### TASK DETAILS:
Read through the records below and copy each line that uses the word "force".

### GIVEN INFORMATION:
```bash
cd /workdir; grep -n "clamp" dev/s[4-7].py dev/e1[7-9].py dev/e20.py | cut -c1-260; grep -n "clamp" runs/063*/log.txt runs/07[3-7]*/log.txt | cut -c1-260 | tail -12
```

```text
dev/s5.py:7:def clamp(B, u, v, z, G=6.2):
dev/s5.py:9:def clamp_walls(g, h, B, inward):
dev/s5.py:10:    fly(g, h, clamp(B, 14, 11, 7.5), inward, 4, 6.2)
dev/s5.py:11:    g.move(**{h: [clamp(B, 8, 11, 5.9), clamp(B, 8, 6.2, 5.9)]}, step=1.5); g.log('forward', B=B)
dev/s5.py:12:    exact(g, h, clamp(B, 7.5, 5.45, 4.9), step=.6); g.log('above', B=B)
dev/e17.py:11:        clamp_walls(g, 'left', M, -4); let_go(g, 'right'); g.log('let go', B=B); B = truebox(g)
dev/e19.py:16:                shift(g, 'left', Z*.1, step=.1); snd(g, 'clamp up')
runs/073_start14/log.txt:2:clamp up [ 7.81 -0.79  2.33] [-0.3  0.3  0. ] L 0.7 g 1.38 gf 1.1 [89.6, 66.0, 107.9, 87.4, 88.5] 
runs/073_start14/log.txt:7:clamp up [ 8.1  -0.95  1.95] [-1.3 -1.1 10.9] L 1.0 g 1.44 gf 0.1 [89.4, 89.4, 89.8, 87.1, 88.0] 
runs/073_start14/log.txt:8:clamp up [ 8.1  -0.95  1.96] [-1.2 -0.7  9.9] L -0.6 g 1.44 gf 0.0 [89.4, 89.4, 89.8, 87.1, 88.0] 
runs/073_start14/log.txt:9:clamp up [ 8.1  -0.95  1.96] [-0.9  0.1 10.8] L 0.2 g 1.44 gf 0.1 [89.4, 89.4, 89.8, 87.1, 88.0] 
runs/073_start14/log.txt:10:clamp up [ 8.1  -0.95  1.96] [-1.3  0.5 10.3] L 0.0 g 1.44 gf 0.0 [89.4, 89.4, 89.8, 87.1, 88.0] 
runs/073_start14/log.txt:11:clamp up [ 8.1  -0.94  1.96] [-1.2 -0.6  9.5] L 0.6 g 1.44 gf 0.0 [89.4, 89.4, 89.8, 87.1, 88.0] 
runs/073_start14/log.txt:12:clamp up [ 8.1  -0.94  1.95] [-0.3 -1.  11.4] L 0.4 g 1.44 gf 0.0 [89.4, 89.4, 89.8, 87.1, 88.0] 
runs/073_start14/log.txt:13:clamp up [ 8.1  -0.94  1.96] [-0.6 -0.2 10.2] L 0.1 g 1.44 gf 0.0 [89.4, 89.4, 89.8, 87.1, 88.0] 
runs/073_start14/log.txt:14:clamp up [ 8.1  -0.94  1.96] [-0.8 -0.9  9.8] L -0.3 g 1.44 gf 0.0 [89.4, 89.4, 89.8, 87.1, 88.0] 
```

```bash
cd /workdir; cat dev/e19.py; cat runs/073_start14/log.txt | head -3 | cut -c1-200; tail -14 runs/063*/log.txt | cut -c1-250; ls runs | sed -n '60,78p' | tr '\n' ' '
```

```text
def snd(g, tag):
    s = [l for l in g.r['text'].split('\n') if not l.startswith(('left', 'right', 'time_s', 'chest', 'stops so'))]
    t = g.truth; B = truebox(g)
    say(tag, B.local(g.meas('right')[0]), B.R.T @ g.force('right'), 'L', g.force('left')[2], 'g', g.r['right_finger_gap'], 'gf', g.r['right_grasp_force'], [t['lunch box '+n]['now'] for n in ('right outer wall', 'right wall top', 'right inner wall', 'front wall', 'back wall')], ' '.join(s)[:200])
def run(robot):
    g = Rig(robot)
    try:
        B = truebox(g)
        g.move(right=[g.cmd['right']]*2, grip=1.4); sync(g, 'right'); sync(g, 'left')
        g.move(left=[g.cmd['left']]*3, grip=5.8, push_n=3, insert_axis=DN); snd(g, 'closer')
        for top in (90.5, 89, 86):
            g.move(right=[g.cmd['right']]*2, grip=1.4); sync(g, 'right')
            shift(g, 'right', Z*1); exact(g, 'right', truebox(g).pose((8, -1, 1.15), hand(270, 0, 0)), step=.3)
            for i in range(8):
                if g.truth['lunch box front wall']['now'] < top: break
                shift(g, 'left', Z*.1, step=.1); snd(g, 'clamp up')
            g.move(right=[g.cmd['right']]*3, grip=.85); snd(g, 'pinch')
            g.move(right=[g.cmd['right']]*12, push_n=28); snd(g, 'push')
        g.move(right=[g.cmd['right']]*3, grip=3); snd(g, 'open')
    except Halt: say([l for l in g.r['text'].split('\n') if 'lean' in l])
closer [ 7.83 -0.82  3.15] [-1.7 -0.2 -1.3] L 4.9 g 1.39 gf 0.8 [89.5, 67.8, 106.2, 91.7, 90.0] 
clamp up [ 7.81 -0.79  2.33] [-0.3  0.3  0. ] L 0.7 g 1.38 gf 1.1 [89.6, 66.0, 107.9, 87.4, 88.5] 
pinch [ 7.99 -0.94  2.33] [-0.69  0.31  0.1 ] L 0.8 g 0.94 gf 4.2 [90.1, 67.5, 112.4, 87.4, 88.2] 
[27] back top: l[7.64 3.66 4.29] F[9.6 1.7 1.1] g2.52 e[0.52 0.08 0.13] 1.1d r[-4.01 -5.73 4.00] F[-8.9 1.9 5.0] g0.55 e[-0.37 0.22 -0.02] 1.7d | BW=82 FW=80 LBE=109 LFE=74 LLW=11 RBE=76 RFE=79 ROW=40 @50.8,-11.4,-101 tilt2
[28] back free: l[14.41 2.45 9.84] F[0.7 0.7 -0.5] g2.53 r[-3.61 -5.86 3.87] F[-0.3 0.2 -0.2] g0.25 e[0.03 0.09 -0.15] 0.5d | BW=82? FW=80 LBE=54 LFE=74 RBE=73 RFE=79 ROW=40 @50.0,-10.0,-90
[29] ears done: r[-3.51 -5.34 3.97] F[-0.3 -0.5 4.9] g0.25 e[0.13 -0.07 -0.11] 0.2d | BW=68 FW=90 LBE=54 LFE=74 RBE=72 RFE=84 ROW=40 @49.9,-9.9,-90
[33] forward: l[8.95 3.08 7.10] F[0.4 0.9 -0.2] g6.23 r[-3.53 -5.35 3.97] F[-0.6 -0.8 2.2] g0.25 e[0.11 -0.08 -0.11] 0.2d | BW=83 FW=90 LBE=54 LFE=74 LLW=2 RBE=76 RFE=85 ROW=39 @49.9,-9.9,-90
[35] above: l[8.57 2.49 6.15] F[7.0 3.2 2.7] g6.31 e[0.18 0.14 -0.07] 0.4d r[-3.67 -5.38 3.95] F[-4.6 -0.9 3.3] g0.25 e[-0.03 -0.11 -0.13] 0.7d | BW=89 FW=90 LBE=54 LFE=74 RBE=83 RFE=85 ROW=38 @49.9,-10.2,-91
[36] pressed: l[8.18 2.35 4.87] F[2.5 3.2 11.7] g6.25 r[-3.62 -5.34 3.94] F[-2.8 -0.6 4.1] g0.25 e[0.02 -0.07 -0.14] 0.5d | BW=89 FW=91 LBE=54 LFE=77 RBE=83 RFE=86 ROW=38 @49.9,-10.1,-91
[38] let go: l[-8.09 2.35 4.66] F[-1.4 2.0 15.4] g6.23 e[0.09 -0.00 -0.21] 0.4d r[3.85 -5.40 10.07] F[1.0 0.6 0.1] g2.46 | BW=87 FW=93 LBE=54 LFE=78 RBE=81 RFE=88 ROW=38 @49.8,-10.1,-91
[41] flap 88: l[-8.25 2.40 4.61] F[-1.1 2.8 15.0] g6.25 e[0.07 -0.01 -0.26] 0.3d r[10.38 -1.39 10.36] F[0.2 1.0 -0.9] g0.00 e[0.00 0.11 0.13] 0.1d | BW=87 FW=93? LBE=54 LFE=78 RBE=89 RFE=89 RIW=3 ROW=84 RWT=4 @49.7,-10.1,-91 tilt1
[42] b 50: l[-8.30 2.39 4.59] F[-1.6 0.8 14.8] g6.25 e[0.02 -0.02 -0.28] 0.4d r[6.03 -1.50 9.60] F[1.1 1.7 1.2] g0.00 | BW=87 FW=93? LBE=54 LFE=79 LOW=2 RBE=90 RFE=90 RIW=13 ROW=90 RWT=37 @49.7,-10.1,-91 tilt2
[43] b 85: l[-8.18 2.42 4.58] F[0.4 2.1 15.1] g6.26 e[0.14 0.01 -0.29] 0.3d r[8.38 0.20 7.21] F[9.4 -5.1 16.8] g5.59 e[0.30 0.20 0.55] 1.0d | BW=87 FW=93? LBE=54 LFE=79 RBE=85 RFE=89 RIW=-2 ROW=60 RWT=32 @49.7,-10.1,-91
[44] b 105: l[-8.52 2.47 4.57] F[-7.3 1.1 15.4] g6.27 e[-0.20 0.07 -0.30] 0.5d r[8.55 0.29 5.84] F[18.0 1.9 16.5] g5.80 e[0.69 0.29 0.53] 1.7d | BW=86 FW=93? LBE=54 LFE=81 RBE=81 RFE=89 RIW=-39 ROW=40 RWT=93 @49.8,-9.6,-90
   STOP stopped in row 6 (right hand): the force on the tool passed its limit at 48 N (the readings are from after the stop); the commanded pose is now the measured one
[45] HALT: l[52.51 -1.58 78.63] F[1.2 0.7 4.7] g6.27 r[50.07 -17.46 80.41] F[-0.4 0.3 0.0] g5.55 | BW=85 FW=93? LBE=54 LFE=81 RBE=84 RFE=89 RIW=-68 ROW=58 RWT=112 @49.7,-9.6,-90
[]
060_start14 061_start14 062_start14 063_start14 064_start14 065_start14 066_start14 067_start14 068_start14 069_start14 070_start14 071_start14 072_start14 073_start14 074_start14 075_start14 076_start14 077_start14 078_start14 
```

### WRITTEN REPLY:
    say(tag, B.local(g.meas('right')[0]), B.R.T @ g.force('right'), 'L', g.force('left')[2], 'g', g.r['right_finger_gap'], 'gf', g.r['right_grasp_force'], [t['lunch box '+n]['now'] for n in ('right outer wall', 'right wall top', 'right inner wall', 'front wall', 'back wall')], ' '.join(s)[:200])
   STOP stopped in row 6 (right hand): the force on the tool passed its limit at 48 N (the readings are from after the stop); the commanded pose is now the measured one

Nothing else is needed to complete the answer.